If you’re building your own CLI tools in Go, this pattern of separating business logic from the command layer is worth adopting early. It saves you pain later. For more on structuring Go applications well, the post on functional options covers a configuration pattern that pairs nicely with CLI tools.

BGP and ASN lookups via PeeringDB

One of the more unusual features: BGP and ASN lookups. Quien queries PeeringDB’s API to get information about the autonomous system hosting a given IP. This tells you which network provider is behind the domain.

The flow is: resolve the domain to an IP, look up which ASN owns that IP range, then query PeeringDB for details about that ASN. Standard net/http calls and JSON parsing. No special libraries needed.

What’s worth stealing from this codebase

A few patterns from Quien that I think are genuinely useful:

Coordinate parallel network calls with errgroup and fail fast on errors. Use PreferGo: true on net.Resolver to avoid cgo and get portable binaries. Lean on crypto/tls for certificate inspection — it does more than most people realize. Prefer RDAP over WHOIS whenever possible, because structured JSON beats regex-parsed text every time. And keep your lookup logic separate from your Cobra command definitions so you can test them in isolation.

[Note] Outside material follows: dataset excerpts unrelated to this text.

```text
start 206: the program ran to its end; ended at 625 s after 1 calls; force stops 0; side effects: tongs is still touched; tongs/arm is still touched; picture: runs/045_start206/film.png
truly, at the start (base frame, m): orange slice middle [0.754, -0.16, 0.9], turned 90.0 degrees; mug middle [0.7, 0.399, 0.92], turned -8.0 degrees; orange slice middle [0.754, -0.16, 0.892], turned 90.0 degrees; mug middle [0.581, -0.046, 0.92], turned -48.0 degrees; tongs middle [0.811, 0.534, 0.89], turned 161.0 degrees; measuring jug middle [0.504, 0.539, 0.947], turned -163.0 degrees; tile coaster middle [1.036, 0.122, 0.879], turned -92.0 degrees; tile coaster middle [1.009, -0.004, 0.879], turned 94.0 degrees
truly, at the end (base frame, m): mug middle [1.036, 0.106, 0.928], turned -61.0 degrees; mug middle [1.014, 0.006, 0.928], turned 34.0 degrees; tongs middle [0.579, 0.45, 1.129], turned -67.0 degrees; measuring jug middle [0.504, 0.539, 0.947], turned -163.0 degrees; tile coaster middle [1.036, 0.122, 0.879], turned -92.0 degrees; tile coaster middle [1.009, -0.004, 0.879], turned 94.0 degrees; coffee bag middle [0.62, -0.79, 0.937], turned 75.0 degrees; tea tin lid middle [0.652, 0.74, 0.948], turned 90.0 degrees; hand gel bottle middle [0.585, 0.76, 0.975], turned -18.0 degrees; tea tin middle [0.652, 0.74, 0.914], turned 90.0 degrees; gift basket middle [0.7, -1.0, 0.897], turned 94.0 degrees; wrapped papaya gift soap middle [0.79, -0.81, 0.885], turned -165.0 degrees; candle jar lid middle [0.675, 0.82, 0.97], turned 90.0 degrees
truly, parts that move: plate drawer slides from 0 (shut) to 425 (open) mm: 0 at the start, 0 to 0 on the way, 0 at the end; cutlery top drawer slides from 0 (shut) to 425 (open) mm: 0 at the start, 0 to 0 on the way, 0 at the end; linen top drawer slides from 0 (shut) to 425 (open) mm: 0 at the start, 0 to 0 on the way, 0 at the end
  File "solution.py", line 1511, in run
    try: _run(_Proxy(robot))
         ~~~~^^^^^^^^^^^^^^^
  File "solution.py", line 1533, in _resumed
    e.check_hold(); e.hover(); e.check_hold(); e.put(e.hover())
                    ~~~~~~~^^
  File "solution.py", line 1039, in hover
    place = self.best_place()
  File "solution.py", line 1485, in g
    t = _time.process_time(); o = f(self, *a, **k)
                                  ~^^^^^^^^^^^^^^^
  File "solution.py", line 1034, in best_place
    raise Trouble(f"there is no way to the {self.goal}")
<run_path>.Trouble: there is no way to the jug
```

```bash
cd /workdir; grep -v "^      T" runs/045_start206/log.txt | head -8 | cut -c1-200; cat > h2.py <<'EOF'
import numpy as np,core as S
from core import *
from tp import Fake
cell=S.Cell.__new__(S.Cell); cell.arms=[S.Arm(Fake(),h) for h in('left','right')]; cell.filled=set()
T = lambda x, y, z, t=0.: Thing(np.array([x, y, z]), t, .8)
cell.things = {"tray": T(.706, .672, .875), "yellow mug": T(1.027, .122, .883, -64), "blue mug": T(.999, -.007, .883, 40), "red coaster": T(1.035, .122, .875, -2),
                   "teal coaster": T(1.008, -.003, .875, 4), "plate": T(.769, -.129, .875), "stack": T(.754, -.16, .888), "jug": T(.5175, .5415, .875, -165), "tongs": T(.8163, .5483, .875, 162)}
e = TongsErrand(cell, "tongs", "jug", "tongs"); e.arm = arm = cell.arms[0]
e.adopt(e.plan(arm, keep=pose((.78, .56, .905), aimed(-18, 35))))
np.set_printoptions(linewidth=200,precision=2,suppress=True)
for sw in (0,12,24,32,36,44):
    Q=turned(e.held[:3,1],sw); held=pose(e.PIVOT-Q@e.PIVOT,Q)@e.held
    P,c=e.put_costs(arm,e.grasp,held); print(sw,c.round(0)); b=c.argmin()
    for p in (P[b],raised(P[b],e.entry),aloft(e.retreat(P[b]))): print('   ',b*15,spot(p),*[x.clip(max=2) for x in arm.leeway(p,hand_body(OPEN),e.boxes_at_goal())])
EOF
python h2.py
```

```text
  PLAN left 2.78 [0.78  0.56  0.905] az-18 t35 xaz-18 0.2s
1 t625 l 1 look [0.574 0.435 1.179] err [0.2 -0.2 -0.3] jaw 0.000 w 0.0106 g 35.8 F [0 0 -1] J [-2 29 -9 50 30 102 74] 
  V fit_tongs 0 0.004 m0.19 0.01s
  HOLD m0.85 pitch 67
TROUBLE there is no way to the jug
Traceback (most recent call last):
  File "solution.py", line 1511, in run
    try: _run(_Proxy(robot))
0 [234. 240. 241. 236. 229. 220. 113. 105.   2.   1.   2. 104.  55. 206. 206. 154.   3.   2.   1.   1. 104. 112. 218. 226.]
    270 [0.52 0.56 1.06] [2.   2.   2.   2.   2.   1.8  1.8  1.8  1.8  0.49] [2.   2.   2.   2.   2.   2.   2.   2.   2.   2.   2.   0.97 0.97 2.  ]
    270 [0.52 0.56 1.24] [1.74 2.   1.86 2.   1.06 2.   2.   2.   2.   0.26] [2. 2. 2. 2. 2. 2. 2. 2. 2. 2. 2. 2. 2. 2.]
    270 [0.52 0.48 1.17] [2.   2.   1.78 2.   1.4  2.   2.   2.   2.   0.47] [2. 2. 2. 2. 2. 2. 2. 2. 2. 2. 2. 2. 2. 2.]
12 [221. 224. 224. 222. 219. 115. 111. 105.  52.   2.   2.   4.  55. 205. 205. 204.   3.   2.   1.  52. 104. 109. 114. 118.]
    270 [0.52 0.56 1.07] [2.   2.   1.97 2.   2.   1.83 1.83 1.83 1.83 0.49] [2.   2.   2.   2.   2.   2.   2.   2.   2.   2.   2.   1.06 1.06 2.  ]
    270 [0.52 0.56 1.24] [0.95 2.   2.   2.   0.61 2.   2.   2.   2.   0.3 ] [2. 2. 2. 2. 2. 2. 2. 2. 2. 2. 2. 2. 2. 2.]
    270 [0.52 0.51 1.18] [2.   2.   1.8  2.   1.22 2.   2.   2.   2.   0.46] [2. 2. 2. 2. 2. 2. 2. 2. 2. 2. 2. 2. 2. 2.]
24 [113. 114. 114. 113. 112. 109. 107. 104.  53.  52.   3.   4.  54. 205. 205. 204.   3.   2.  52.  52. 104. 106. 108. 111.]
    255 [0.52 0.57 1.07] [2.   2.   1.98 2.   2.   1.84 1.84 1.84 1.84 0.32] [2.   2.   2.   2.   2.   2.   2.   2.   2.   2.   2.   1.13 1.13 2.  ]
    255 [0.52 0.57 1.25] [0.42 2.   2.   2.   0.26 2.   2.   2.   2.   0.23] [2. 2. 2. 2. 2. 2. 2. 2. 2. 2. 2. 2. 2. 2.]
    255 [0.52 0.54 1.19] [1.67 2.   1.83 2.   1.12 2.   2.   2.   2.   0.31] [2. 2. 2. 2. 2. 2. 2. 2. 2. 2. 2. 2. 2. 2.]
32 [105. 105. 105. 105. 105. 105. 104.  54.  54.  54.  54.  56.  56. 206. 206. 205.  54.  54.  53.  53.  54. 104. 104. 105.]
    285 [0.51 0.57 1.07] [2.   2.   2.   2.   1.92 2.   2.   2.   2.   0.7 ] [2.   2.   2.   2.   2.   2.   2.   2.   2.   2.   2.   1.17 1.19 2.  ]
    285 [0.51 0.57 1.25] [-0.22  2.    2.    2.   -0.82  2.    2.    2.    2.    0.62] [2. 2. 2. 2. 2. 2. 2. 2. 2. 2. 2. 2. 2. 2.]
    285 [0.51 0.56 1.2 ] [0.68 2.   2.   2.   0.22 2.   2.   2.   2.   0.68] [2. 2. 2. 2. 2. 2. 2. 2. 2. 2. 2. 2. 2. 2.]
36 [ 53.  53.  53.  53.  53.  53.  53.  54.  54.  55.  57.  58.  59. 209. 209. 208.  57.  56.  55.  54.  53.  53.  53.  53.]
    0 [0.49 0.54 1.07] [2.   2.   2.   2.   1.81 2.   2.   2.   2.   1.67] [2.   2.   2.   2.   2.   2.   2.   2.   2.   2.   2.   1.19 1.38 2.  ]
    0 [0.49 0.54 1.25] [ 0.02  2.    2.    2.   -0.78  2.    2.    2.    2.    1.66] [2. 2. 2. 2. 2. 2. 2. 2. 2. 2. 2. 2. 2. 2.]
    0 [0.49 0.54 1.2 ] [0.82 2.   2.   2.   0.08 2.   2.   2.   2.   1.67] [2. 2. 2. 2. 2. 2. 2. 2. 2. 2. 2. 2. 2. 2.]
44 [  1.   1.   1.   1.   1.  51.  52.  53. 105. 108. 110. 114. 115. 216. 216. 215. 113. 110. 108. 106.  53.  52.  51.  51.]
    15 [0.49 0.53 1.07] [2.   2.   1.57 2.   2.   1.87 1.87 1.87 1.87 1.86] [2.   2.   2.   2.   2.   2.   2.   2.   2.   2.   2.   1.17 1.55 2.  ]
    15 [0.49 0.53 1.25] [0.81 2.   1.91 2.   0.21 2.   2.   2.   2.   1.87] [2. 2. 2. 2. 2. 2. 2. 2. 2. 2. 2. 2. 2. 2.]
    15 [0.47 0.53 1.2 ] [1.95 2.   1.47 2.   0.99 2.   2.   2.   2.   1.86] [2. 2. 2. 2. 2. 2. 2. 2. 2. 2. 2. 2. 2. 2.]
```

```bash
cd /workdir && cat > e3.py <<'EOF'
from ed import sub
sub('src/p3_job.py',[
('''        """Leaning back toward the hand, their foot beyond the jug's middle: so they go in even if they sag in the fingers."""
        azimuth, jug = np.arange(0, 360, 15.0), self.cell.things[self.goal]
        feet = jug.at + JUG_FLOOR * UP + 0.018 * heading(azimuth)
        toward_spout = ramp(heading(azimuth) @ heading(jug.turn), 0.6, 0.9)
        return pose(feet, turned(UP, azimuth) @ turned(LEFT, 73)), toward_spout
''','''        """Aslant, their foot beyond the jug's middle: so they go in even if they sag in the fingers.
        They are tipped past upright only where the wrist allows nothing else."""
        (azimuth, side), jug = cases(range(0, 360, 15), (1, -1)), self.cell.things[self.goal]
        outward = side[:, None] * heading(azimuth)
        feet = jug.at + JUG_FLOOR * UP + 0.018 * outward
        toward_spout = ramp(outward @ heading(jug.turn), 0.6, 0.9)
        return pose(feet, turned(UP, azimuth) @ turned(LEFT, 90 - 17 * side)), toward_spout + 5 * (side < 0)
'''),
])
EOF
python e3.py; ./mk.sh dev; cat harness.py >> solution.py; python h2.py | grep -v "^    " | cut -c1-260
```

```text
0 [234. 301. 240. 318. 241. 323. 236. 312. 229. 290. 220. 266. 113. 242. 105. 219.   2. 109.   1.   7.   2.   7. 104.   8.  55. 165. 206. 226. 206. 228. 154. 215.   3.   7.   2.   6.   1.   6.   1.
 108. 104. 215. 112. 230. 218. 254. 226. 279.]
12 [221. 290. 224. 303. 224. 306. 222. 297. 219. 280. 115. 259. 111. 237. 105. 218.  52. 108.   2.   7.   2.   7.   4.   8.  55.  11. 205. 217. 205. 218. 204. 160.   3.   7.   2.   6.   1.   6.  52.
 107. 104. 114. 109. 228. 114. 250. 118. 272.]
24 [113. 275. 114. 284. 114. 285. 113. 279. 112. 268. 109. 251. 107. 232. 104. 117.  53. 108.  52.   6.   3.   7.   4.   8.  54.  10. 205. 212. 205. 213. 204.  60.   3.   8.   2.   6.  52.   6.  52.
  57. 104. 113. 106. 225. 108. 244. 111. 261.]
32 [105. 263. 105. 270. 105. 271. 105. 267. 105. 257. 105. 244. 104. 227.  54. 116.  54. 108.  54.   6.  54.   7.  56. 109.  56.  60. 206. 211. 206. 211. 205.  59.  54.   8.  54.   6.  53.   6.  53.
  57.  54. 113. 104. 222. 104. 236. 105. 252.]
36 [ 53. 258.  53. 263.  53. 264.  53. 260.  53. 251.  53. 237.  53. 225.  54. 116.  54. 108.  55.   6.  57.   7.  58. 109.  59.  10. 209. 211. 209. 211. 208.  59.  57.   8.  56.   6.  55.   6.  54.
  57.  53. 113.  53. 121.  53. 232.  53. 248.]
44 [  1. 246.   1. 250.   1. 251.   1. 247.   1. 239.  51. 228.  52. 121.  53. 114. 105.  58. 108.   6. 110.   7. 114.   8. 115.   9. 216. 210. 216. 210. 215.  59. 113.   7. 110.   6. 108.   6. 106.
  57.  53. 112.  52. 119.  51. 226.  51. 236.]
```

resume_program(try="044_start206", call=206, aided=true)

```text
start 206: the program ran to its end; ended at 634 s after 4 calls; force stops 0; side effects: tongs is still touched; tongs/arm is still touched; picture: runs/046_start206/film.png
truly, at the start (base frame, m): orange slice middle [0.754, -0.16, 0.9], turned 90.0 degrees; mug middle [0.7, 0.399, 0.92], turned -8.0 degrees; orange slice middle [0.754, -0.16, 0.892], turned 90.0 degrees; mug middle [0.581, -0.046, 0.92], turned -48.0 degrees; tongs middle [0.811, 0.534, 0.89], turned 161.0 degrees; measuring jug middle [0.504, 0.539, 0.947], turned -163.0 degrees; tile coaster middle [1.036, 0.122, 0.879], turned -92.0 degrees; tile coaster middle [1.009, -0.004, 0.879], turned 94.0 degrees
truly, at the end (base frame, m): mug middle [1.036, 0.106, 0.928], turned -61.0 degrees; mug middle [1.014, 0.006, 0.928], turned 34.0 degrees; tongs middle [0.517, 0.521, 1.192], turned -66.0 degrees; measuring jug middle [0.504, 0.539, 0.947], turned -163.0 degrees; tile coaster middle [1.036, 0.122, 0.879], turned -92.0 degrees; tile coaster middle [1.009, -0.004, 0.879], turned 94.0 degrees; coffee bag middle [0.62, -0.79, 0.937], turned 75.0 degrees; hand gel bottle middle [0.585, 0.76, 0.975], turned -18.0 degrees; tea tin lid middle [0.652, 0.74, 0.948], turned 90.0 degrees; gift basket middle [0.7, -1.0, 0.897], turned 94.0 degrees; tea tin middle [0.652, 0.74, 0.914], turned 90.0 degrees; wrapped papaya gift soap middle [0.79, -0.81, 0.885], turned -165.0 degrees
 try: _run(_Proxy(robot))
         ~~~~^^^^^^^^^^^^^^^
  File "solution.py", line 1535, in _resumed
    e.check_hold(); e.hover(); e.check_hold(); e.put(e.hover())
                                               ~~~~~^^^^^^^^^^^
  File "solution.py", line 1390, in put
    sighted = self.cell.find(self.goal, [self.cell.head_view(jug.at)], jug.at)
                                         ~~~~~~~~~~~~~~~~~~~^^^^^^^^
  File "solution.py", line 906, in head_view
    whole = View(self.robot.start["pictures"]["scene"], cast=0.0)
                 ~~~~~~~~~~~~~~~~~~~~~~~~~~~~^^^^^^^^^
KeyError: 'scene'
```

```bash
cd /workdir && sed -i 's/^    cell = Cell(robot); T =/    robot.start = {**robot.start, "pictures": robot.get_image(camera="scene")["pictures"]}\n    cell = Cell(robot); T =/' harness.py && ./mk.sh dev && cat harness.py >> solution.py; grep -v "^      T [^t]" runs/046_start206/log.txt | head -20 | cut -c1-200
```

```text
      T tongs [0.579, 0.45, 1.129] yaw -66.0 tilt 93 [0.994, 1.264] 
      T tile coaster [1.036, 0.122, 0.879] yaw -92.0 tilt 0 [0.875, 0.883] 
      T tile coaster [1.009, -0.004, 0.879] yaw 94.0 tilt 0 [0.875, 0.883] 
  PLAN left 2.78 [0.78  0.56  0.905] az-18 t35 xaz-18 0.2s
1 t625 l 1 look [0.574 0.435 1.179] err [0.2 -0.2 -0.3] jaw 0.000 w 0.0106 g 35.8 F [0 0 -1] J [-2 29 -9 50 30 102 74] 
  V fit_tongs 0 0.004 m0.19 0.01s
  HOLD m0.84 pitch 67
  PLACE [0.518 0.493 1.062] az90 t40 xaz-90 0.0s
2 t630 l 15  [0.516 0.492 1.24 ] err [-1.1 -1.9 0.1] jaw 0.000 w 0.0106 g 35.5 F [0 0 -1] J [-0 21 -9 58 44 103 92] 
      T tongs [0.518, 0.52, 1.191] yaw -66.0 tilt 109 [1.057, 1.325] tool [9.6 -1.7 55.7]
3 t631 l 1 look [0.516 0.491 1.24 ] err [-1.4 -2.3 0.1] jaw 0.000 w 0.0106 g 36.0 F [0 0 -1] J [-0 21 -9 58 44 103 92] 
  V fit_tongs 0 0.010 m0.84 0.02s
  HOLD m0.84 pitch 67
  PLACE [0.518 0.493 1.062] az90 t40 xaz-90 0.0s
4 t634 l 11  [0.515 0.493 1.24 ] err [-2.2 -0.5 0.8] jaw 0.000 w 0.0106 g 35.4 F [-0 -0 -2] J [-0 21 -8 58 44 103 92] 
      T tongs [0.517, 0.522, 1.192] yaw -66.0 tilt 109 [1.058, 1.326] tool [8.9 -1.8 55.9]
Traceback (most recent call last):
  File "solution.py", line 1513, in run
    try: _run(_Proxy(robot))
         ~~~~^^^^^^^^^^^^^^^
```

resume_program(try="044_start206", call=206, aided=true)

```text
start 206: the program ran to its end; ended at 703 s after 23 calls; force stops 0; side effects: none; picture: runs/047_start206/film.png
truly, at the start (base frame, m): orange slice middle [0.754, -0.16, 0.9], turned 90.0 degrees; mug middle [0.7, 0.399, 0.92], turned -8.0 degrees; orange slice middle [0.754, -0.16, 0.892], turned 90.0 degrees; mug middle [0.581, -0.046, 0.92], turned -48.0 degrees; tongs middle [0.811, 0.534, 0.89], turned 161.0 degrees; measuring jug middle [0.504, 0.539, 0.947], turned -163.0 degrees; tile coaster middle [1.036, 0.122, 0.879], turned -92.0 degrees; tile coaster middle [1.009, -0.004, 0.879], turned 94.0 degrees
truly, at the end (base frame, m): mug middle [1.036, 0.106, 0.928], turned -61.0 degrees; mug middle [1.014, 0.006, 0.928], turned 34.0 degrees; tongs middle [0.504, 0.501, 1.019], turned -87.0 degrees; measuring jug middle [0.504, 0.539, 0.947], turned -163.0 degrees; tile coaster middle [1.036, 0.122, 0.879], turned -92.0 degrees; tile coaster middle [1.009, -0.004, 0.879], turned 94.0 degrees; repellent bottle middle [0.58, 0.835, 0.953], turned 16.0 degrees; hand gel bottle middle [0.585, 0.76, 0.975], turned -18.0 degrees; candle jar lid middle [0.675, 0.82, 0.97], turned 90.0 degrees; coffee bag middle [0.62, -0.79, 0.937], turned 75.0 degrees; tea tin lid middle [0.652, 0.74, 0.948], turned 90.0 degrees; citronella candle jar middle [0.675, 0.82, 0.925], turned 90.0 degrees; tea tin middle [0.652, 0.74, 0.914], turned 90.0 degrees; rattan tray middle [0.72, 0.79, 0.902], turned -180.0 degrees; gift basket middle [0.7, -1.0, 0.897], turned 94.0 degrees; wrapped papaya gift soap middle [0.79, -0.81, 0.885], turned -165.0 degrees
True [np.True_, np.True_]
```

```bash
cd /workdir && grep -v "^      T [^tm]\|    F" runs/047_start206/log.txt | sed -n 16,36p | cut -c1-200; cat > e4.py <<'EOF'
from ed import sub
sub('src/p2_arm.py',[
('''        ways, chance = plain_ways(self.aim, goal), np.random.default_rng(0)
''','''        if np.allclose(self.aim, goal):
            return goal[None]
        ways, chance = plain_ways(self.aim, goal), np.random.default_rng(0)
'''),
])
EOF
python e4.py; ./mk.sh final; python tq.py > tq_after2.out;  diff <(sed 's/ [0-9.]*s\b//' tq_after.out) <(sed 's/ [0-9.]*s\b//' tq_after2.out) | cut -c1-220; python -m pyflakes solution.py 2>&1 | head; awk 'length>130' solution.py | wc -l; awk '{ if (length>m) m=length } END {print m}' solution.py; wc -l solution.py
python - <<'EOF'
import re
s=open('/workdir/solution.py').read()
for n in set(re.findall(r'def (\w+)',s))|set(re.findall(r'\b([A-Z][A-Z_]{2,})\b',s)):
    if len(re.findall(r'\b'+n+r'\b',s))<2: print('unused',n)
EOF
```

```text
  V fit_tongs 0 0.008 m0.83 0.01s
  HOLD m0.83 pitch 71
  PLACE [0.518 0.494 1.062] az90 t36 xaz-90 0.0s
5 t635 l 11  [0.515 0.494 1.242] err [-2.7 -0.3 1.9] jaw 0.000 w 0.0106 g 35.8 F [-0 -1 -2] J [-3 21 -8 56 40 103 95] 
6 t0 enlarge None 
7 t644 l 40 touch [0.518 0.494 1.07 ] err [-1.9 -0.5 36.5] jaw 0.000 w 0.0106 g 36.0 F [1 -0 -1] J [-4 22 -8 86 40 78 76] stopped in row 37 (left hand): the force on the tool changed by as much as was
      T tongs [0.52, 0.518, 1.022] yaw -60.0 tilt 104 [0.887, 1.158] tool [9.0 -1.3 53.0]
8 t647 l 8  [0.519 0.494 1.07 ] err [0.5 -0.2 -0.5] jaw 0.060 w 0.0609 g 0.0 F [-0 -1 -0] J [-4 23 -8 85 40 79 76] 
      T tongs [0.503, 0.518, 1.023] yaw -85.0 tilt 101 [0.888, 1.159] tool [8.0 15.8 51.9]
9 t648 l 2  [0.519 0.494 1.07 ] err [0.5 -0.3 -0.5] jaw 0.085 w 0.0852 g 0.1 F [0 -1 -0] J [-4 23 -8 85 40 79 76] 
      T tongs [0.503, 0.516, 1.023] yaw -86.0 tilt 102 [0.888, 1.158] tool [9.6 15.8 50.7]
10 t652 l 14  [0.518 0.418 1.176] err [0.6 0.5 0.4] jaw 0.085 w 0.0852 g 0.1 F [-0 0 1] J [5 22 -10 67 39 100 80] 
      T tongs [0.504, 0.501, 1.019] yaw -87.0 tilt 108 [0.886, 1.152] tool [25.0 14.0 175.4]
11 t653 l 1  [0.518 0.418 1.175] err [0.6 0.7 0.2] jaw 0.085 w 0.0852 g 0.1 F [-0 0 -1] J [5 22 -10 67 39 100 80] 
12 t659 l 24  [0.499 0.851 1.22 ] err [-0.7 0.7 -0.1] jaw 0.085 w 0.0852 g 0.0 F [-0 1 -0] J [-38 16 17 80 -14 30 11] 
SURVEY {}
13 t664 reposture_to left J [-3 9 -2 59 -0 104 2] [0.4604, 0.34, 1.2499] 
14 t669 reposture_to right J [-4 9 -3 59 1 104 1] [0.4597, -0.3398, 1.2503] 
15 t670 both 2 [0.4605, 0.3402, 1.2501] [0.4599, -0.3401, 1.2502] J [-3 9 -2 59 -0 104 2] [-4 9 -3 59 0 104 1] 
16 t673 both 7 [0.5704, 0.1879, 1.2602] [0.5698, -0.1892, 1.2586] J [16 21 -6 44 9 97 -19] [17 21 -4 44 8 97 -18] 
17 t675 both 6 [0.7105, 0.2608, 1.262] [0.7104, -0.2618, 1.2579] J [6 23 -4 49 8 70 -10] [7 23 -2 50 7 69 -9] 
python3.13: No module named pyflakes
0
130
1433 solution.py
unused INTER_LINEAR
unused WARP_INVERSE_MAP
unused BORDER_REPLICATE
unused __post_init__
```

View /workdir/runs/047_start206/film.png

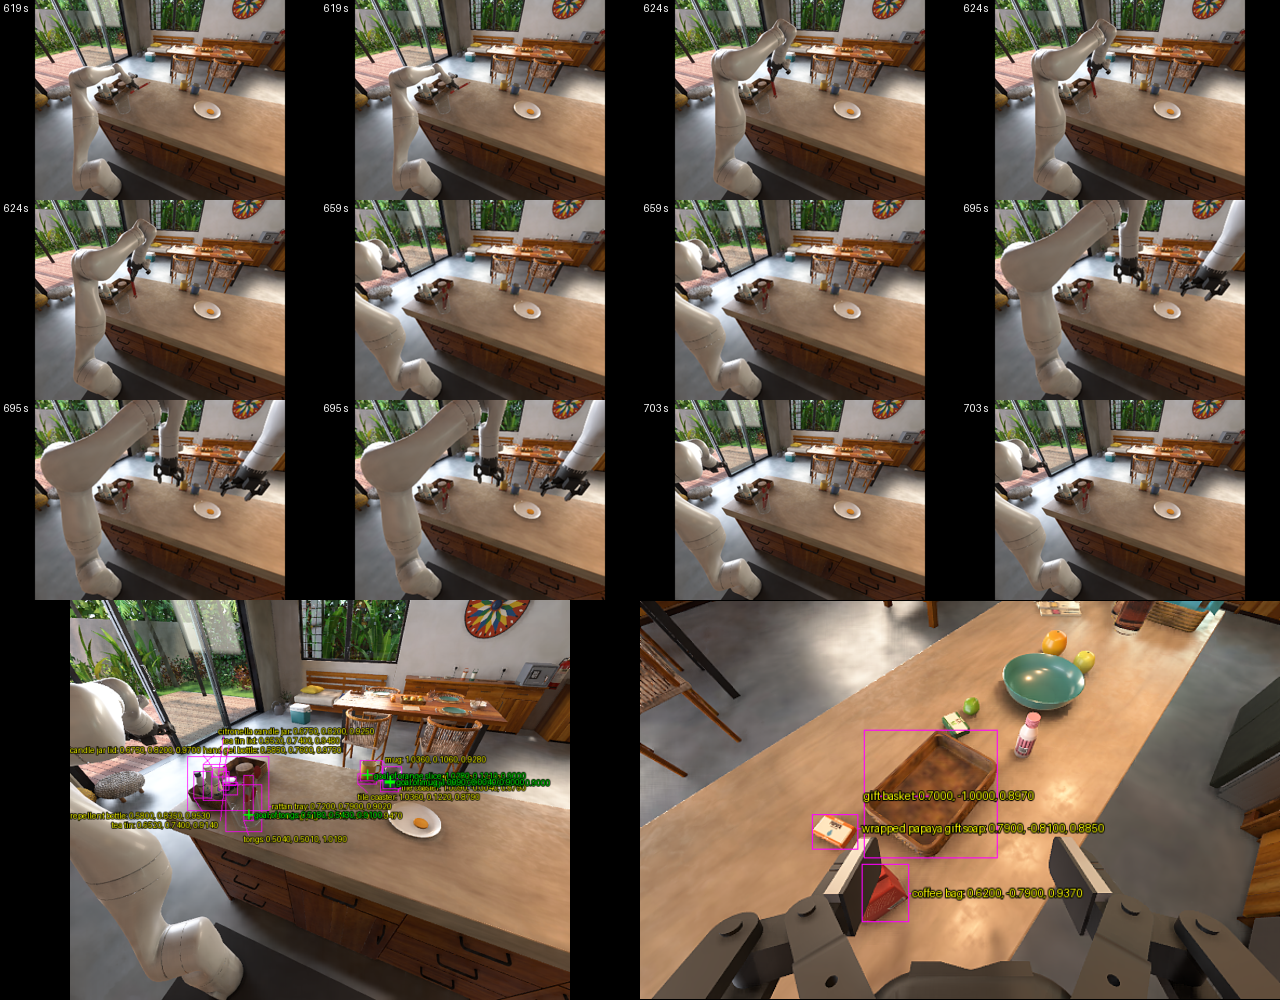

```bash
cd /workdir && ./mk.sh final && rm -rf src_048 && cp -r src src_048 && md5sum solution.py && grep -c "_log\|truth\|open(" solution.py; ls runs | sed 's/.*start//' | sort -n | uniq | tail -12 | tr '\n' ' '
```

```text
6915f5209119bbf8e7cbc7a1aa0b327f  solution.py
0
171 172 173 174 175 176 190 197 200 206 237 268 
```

If you’re building any kind of network inspection or domain analysis tool in Go, Quien’s source at github.com/retlehs/quien is worth reading through. And if you’re interested in related concurrency patterns, the singleflight post covers a technique for deduplicating concurrent calls to the same resource — useful when multiple goroutines might try to resolve the same domain simultaneously.